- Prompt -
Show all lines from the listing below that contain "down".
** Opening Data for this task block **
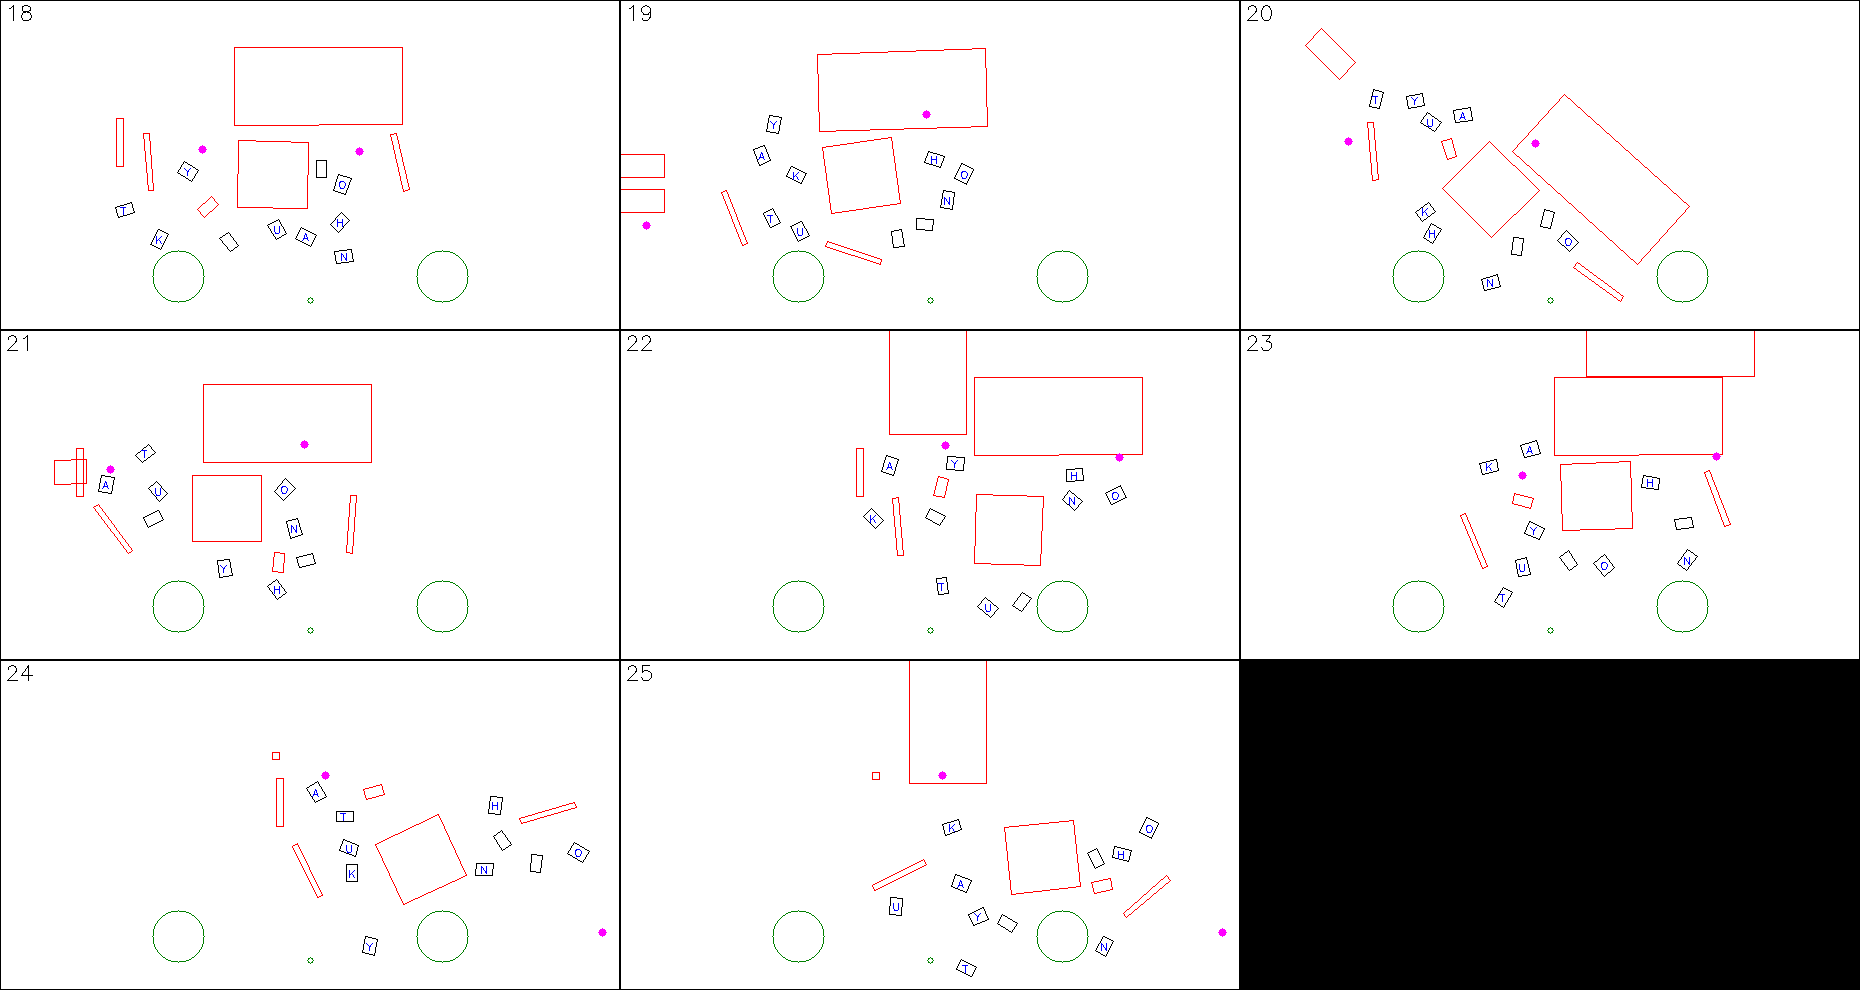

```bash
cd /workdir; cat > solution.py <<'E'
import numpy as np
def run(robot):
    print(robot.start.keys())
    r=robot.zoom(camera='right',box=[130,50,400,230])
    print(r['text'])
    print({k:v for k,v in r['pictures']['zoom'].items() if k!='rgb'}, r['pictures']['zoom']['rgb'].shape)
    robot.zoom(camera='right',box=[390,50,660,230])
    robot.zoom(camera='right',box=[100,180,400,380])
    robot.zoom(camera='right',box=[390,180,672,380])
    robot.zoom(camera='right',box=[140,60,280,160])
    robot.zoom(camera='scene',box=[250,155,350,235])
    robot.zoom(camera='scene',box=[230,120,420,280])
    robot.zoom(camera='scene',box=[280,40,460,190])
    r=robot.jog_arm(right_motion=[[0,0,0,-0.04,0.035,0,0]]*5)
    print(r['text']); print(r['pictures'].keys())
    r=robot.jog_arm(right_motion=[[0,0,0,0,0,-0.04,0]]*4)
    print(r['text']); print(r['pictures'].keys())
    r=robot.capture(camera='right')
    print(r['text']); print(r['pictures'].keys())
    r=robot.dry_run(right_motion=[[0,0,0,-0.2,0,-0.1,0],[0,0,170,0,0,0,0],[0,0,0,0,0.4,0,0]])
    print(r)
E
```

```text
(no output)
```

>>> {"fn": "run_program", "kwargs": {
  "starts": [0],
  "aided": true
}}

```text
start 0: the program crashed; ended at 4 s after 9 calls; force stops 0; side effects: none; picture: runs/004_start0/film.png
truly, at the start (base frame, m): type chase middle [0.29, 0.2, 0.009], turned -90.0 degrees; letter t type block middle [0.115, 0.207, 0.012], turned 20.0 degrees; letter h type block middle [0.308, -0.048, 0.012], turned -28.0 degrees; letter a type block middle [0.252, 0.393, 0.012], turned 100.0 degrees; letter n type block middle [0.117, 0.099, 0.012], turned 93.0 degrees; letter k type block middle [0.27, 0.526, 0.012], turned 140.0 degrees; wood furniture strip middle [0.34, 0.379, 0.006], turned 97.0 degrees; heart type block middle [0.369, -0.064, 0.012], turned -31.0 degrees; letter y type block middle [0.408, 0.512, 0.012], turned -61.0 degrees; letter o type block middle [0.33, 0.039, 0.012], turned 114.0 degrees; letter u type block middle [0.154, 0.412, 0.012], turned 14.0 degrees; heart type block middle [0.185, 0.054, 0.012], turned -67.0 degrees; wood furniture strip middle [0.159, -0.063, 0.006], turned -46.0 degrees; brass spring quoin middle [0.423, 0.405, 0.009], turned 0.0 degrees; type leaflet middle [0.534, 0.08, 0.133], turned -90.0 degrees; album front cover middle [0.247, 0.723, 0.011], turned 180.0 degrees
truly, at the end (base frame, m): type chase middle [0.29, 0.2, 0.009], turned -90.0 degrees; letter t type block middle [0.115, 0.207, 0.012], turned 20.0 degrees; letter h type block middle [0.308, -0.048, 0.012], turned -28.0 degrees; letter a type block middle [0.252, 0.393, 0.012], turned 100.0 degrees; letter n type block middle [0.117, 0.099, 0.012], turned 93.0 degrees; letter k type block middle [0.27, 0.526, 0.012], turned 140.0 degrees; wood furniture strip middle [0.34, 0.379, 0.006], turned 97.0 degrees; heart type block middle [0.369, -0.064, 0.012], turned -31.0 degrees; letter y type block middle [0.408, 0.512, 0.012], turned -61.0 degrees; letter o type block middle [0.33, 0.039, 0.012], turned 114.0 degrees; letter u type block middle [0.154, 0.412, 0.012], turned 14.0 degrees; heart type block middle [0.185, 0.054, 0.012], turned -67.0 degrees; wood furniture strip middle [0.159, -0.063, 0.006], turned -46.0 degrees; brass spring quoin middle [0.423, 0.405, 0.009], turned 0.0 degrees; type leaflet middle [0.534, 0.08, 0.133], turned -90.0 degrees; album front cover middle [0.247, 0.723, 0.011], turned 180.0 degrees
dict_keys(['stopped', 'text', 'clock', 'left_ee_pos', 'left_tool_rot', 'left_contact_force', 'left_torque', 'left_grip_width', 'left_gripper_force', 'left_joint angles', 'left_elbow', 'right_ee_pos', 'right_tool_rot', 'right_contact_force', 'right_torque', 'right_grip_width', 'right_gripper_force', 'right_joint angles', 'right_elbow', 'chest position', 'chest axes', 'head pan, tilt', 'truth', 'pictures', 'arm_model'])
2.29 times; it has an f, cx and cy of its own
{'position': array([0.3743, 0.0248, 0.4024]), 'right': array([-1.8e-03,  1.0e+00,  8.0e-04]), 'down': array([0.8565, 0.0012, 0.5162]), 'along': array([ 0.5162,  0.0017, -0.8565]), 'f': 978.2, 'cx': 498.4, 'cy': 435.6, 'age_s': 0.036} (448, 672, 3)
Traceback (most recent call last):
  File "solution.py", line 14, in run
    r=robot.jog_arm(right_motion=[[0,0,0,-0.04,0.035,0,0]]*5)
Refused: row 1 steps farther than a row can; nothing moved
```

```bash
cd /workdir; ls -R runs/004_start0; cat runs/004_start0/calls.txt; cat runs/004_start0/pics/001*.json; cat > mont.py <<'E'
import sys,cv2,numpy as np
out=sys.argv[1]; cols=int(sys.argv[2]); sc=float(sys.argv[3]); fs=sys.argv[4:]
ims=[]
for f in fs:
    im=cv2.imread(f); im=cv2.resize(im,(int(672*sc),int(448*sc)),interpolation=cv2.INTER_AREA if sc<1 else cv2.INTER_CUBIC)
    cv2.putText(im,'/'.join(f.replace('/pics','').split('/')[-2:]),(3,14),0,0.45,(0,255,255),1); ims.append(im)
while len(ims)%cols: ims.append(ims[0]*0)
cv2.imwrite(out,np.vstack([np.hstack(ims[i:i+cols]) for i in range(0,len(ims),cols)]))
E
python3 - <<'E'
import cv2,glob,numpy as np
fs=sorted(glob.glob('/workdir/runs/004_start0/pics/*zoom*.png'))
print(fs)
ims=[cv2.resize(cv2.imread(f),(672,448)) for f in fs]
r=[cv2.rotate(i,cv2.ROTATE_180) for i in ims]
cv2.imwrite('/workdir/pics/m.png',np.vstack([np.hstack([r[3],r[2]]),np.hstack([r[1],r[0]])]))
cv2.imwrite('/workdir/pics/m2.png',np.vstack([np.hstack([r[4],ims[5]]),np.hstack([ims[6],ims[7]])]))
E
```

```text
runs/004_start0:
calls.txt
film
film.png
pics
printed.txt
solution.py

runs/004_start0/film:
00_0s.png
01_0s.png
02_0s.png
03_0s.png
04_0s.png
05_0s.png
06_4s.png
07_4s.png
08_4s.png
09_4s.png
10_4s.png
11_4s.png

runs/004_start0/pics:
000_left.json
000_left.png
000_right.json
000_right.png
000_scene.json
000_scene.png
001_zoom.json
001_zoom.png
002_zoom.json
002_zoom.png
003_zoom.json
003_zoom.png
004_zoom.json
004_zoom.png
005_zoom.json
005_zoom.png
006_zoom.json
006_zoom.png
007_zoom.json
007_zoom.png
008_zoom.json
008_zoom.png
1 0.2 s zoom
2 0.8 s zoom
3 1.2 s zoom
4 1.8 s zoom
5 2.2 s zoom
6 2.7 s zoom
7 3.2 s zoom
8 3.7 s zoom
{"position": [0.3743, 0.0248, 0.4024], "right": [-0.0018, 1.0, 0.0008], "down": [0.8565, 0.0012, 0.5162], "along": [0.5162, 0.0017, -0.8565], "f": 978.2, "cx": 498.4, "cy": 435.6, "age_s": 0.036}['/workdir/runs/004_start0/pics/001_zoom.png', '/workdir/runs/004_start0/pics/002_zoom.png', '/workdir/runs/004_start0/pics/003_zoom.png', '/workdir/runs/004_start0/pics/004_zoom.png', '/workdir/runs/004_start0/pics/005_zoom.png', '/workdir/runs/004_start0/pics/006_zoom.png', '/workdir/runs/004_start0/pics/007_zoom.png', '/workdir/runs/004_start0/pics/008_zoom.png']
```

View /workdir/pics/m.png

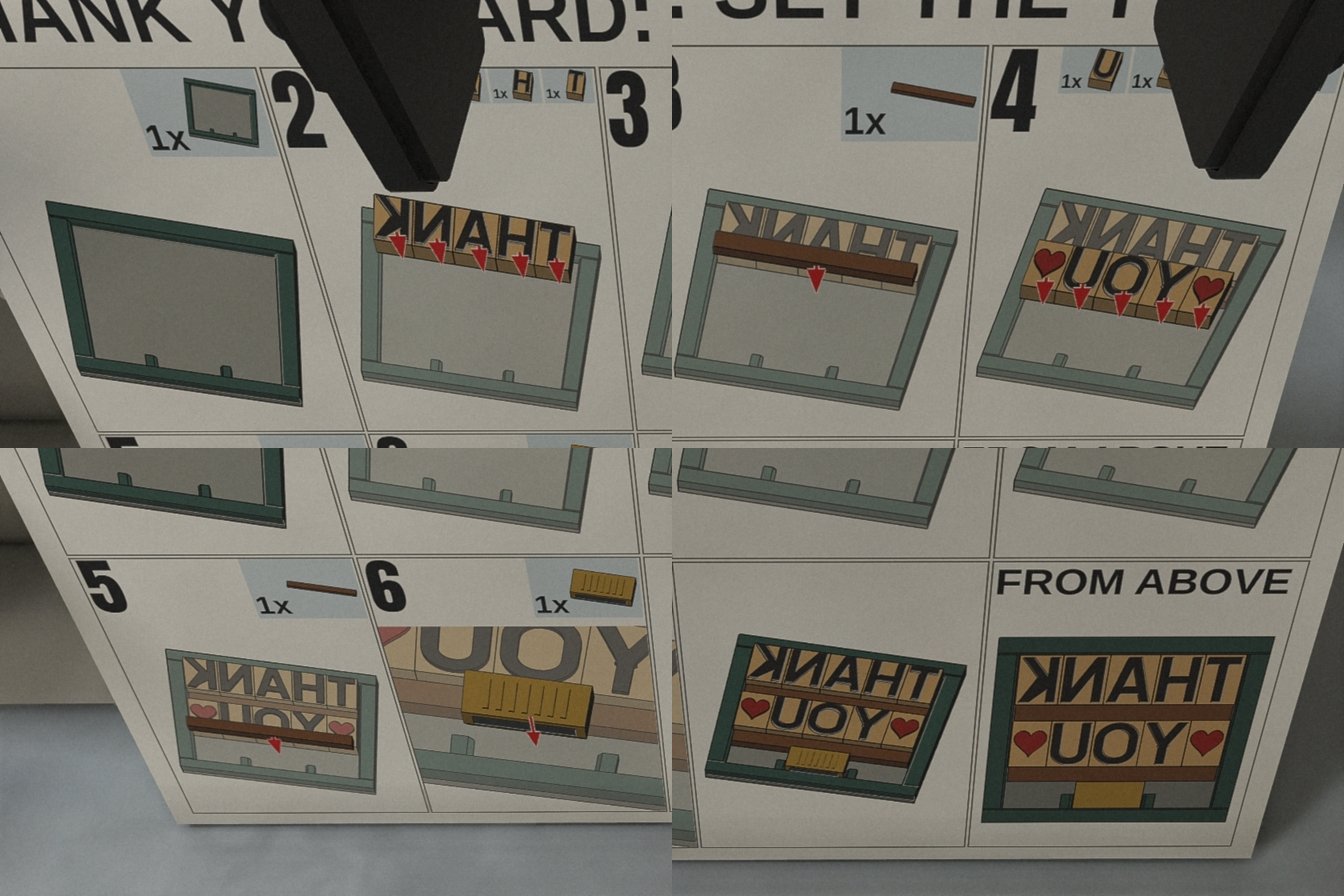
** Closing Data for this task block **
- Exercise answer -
{'position': array([0.3743, 0.0248, 0.4024]), 'right': array([-1.8e-03,  1.0e+00,  8.0e-04]), 'down': array([0.8565, 0.0012, 0.5162]), 'along': array([ 0.5162,  0.0017, -0.8565]), 'f': 978.2, 'cx': 498.4, 'cy': 435.6, 'age_s': 0.036} (448, 672, 3)
{"position": [0.3743, 0.0248, 0.4024], "right": [-0.0018, 1.0, 0.0008], "down": [0.8565, 0.0012, 0.5162], "along": [0.5162, 0.0017, -0.8565], "f": 978.2, "cx": 498.4, "cy": 435.6, "age_s": 0.036}['/workdir/runs/004_start0/pics/001_zoom.png', '/workdir/runs/004_start0/pics/002_zoom.png', '/workdir/runs/004_start0/pics/003_zoom.png', '/workdir/runs/004_start0/pics/004_zoom.png', '/workdir/runs/004_start0/pics/005_zoom.png', '/workdir/runs/004_start0/pics/006_zoom.png', '/workdir/runs/004_start0/pics/007_zoom.png', '/workdir/runs/004_start0/pics/008_zoom.png']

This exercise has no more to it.